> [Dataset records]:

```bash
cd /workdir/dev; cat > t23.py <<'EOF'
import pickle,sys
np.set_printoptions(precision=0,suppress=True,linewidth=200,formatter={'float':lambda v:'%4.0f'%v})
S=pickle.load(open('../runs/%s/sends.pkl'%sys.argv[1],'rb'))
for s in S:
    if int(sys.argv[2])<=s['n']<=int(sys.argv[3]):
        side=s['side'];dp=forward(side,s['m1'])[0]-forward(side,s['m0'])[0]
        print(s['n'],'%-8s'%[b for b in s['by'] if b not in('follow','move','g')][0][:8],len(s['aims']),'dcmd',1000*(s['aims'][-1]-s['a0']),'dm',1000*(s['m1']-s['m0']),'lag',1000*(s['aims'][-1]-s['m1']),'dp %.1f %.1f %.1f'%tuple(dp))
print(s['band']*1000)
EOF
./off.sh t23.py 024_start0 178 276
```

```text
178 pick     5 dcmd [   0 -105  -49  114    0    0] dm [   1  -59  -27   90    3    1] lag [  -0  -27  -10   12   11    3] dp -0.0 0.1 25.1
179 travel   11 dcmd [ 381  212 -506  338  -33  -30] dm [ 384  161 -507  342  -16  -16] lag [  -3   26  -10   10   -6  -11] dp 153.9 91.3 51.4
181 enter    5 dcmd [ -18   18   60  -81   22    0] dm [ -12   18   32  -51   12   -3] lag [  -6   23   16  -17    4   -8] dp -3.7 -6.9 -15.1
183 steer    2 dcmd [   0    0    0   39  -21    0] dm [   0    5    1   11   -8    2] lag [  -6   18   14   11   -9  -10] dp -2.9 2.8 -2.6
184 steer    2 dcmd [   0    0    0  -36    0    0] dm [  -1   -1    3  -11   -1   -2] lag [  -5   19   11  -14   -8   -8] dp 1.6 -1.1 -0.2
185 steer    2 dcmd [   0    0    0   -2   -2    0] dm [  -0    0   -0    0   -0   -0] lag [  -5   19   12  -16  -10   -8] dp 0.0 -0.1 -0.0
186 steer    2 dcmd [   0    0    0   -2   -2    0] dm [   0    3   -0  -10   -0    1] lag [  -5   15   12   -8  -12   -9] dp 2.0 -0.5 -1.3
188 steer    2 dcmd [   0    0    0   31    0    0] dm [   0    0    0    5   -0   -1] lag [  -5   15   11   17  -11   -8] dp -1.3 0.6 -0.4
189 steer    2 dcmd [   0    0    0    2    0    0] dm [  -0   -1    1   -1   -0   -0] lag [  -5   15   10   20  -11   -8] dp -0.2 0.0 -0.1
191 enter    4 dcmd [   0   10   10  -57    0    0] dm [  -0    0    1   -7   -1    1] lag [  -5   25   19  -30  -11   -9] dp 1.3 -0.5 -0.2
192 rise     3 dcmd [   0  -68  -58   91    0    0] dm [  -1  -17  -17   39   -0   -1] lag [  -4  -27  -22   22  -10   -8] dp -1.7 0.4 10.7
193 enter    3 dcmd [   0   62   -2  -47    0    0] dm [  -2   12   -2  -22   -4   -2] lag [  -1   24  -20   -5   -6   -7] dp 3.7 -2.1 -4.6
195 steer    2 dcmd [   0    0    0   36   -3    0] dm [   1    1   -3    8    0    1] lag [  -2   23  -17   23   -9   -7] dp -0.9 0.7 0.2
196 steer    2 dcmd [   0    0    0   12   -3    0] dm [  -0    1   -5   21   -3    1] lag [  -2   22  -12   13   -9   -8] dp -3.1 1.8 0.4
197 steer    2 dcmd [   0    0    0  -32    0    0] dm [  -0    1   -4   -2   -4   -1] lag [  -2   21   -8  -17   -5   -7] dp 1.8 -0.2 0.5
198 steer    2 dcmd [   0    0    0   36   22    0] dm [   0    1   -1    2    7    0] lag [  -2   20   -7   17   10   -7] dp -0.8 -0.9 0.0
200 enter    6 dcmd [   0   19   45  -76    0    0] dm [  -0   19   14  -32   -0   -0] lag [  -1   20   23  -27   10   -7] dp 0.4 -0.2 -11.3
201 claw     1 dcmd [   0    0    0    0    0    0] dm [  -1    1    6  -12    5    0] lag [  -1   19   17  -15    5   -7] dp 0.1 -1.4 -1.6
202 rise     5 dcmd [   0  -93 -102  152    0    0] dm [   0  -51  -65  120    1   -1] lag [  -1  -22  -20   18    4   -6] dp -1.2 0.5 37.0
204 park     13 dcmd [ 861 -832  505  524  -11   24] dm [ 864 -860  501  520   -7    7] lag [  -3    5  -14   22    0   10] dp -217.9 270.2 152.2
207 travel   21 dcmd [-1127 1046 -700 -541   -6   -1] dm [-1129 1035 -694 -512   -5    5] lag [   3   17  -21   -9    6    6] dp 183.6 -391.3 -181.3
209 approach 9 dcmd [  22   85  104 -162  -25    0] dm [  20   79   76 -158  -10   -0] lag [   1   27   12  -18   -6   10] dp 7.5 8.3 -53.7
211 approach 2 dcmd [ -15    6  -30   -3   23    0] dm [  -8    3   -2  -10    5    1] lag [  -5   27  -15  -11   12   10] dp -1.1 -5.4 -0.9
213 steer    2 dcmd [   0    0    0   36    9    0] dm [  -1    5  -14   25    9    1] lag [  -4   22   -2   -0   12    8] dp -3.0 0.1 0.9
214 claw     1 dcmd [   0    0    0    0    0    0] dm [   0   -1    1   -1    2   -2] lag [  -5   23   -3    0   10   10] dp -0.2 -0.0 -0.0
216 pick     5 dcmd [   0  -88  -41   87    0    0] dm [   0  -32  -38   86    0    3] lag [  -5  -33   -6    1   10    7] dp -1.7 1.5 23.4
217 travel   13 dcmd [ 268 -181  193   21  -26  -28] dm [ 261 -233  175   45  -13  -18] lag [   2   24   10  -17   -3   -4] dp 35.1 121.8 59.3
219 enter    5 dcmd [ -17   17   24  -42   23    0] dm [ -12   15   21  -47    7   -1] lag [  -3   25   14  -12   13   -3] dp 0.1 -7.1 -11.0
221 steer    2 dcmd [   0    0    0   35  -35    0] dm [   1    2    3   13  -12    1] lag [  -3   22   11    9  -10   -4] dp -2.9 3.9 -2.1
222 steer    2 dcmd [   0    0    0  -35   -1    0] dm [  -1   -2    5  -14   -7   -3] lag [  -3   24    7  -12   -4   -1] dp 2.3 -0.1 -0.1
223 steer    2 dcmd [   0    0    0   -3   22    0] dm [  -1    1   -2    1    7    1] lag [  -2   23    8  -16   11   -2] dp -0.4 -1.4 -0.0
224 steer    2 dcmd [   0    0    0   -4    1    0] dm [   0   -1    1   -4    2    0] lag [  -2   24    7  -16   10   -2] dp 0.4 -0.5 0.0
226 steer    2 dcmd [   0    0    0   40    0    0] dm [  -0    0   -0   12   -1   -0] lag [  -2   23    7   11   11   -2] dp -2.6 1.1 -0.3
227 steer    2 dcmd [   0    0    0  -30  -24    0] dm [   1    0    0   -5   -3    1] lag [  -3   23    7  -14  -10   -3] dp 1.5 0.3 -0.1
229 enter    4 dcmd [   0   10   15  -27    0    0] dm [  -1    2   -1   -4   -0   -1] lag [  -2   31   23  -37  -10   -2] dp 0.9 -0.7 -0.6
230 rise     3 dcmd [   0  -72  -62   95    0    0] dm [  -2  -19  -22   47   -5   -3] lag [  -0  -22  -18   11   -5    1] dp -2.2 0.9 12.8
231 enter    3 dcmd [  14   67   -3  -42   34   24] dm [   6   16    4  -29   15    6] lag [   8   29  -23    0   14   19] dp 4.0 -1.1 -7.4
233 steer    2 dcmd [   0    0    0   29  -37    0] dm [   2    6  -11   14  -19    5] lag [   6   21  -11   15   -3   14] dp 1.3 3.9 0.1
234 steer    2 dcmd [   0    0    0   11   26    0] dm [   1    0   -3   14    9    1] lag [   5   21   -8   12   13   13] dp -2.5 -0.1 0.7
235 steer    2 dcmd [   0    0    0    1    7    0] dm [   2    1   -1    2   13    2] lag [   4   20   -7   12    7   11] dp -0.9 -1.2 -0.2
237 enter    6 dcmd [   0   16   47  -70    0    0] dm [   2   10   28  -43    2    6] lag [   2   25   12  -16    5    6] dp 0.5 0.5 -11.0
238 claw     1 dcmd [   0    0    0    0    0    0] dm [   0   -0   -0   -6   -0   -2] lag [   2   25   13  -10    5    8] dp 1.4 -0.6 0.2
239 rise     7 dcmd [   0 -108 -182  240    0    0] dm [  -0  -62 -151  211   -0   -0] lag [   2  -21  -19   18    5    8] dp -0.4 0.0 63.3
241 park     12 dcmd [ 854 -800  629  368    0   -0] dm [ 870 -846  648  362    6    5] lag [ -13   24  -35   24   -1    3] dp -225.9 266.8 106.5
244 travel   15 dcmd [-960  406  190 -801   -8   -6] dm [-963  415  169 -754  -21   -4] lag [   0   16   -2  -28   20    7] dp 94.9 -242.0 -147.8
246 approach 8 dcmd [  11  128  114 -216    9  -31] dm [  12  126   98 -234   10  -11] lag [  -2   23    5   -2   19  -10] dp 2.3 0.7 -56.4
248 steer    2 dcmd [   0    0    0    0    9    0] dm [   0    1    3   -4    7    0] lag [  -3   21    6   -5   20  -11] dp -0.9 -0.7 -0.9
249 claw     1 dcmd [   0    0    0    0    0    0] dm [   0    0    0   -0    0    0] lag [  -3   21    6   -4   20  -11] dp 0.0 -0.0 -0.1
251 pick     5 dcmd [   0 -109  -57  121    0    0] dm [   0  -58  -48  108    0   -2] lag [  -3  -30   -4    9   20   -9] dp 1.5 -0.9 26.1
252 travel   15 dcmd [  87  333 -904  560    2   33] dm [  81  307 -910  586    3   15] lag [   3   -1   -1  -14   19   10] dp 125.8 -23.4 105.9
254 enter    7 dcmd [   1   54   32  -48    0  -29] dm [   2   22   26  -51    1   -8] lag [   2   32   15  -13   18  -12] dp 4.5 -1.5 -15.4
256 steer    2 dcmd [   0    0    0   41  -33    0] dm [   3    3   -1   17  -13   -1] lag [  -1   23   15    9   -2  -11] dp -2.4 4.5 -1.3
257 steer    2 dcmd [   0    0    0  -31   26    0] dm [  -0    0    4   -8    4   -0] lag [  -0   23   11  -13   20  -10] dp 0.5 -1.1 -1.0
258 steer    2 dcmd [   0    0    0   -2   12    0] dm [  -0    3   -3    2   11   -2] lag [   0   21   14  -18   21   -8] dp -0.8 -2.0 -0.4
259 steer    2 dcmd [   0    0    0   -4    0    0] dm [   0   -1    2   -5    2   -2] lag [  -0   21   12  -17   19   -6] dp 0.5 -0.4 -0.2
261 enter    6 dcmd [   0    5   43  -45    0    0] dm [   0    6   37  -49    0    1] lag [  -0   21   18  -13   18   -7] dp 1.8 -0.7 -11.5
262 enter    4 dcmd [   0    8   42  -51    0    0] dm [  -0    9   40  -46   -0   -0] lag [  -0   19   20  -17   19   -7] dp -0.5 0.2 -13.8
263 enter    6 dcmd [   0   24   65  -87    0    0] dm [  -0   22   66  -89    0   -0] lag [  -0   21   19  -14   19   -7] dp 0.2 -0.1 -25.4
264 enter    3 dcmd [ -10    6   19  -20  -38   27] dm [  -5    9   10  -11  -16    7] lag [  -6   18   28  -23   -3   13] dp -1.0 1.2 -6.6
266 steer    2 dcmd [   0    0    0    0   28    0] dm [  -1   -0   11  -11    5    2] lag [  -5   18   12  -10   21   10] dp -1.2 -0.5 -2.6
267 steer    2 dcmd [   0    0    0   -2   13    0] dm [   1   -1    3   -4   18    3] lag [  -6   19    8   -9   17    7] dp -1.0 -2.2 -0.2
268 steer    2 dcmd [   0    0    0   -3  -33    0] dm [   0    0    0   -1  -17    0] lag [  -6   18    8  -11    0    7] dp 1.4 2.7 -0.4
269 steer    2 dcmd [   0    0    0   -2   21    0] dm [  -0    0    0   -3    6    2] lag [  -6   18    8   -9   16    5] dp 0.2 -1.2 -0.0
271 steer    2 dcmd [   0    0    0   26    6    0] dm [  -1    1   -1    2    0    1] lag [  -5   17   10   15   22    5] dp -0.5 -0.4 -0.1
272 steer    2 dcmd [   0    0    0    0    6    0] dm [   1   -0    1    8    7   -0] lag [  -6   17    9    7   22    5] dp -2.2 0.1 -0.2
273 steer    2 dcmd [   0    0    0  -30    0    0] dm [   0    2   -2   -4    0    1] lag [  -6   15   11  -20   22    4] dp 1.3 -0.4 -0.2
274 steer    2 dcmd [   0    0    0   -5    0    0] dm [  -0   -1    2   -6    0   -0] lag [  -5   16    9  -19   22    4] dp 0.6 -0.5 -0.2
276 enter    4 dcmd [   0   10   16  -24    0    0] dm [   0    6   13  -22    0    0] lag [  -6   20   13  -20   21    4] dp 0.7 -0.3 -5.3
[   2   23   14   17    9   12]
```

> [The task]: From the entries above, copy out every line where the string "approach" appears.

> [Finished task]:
209 approach 9 dcmd [  22   85  104 -162  -25    0] dm [  20   79   76 -158  -10   -0] lag [   1   27   12  -18   -6   10] dp 7.5 8.3 -53.7
211 approach 2 dcmd [ -15    6  -30   -3   23    0] dm [  -8    3   -2  -10    5    1] lag [  -5   27  -15  -11   12   10] dp -1.1 -5.4 -0.9
246 approach 8 dcmd [  11  128  114 -216    9  -31] dm [  12  126   98 -234   10  -11] lag [  -2   23    5   -2   19  -10] dp 2.3 0.7 -56.4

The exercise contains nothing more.